L: Reducing the historical impact of imperialism to European capitalists exporting their money east due to over-accumulation is why your argument fails. Lenin himself wrote that the stage of imperialism was superior to pre-imperialism, or that capitalism was superior to pre-capitalism. Not in lieu of an eternal standpoint of universal good, but by the ideological standards of the classes in existence, their demands and desires. Capitalism did not fall from the sky, or get pulled out of Adam Smith’s ass, it developed out of the progression of feudalism. Export of capital alone is not why the non-capitalist globe came to be dominated by Europe and suffered atrocities and the historical feature of un-even development, although this was the mechanism behind the unfolding of their economic structuring. This misses the crucial aspect of slavery, opium dealing, enforced farming of select profitable crops, and the cultural and political domination of the societies the imperialists came into contact with, in other words war and genocide. The export of surplus-value from the global South misses the point that capitalists are happy to sell commodities (in fact, necessitated by competition) back to the slaves, peasantry, and proletariat of the exploited nations, only that they lack the money to buy it. What is the real generator of poverty and misery in the Third World which keeps the majority of the world’s population to experience such inexplicable suffering? The flooding of markets with cheap commodities with advanced manufacturing behind them, mainly agricultural, which impoverish the farmer, petty craftsman, or landowner without the capital to develop their means of production by driving prices down, and thus unable to elevate their meagre wealth through the trade of crop, which in addition with the seizure and privatization of communal or state organized lands, eject inhabitants from the country to the city, where they are forced to labor in brutal conditions of existence.

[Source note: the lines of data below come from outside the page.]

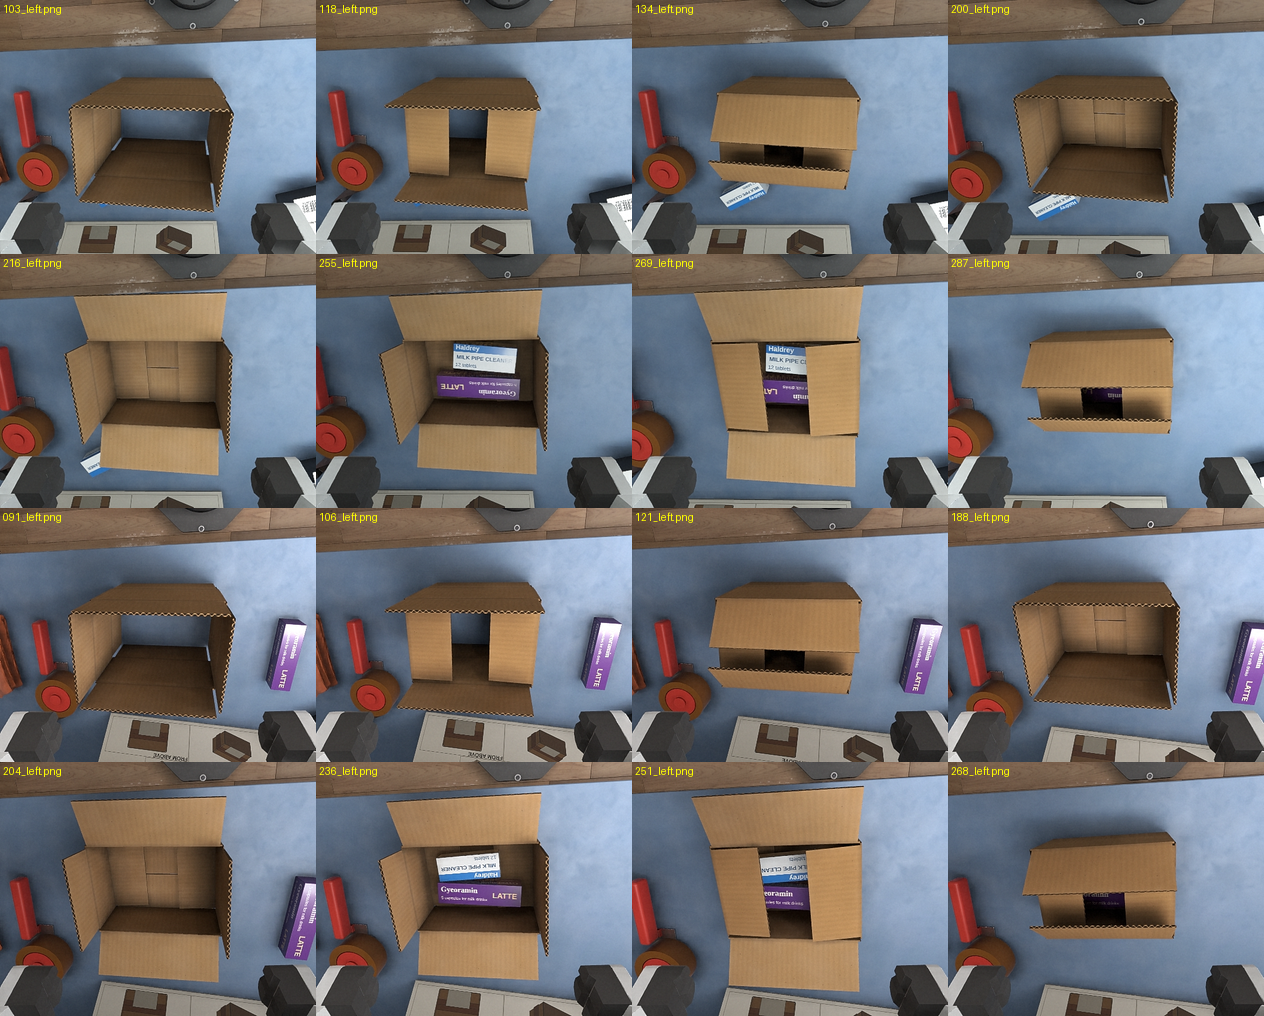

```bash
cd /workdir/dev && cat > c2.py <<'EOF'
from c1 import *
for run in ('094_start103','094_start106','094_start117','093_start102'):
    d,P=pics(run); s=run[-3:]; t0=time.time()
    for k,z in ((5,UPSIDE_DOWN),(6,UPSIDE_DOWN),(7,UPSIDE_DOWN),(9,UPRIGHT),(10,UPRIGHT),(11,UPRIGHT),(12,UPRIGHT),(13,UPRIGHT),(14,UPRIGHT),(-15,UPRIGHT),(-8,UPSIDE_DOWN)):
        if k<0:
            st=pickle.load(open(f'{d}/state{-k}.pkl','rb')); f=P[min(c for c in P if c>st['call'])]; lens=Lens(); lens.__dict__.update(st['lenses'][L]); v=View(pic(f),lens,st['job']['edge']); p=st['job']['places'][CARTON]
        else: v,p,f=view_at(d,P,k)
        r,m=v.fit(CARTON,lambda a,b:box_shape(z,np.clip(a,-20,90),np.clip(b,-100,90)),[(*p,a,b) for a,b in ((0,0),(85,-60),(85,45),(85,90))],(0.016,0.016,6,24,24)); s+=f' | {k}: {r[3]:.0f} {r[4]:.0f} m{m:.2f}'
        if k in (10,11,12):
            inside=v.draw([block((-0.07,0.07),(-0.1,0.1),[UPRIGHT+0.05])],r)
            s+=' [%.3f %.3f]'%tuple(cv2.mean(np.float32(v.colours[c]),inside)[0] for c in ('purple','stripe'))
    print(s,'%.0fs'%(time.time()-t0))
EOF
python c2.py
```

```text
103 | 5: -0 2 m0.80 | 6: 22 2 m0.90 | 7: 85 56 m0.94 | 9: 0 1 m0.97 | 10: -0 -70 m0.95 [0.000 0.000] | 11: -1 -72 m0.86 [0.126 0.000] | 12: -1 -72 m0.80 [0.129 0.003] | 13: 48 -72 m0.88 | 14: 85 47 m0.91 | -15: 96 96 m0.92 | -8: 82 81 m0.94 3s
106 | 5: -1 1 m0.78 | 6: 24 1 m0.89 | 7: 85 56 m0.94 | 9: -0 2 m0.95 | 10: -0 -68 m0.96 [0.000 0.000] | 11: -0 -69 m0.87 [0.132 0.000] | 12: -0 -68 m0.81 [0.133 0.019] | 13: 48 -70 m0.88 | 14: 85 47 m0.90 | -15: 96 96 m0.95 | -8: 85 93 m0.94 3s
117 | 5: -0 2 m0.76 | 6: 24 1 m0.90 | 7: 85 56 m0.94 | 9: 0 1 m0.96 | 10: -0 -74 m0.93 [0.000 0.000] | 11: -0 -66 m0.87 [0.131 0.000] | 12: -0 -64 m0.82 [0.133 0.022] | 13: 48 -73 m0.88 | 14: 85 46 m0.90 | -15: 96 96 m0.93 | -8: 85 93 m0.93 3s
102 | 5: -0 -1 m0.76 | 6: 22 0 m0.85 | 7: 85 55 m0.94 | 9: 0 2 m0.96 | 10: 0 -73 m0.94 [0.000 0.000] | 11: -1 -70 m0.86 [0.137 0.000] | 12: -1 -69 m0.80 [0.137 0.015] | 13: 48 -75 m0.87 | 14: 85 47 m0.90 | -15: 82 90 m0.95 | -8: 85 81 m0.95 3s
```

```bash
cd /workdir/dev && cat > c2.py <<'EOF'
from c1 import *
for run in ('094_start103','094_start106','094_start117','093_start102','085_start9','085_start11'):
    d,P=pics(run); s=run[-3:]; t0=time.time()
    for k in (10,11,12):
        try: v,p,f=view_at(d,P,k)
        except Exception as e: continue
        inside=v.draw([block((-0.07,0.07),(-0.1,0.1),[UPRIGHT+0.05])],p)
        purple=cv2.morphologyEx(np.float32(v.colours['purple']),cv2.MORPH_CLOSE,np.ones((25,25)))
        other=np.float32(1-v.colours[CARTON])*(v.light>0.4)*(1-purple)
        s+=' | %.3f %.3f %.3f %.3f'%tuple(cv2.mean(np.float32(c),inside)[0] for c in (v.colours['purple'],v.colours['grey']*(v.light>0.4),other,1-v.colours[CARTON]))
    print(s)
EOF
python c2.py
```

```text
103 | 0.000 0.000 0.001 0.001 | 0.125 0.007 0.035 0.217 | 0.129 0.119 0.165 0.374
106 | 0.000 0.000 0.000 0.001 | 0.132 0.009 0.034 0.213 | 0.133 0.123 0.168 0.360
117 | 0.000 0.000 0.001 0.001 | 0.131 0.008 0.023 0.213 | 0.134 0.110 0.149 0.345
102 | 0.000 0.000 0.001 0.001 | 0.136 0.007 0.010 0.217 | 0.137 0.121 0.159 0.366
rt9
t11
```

M:Hence the creation of modern supply-chains, with the outsourcing of jobs, i.e. modern globalized imperialism, was a response to the profitability crisis of 1974-1976; and financialization was a response to the change in the international division of labor (banks aren't the only companies who draw a large chunk of their profits from financial markets, this has instead become generalized) -- further INCREASING, not decreasing, the parasitism of the oppressor nations!

Moreover, you seem to implicitly ignore Lenin's law of the uneven development of capitalism even though consciously you're well aware of it. Its operation means that capitalism in the colonies does not develop in the same, linear way as capitalism in the metropole. The internationalization of the wage-labor relation is entirely compatible with some of the most backward elements of feudalism, and, as I show in the article pertaining to oppressed and oppressor nations, allows wage-labor to exist alongside an oppressed bourgeoisie. Note that Lenin writes that "he export of capital is made possible by a number of backward countries having already been drawn into world capitalist intercourse" -- he does not imply that imperialism is PREVENTING these countries from developing capitalist relations (the wage-labor relation is what is foundational to capitalism), but rather that the uneven development of capitalism-imperialism is, in contemporary terms, underdeveloping them.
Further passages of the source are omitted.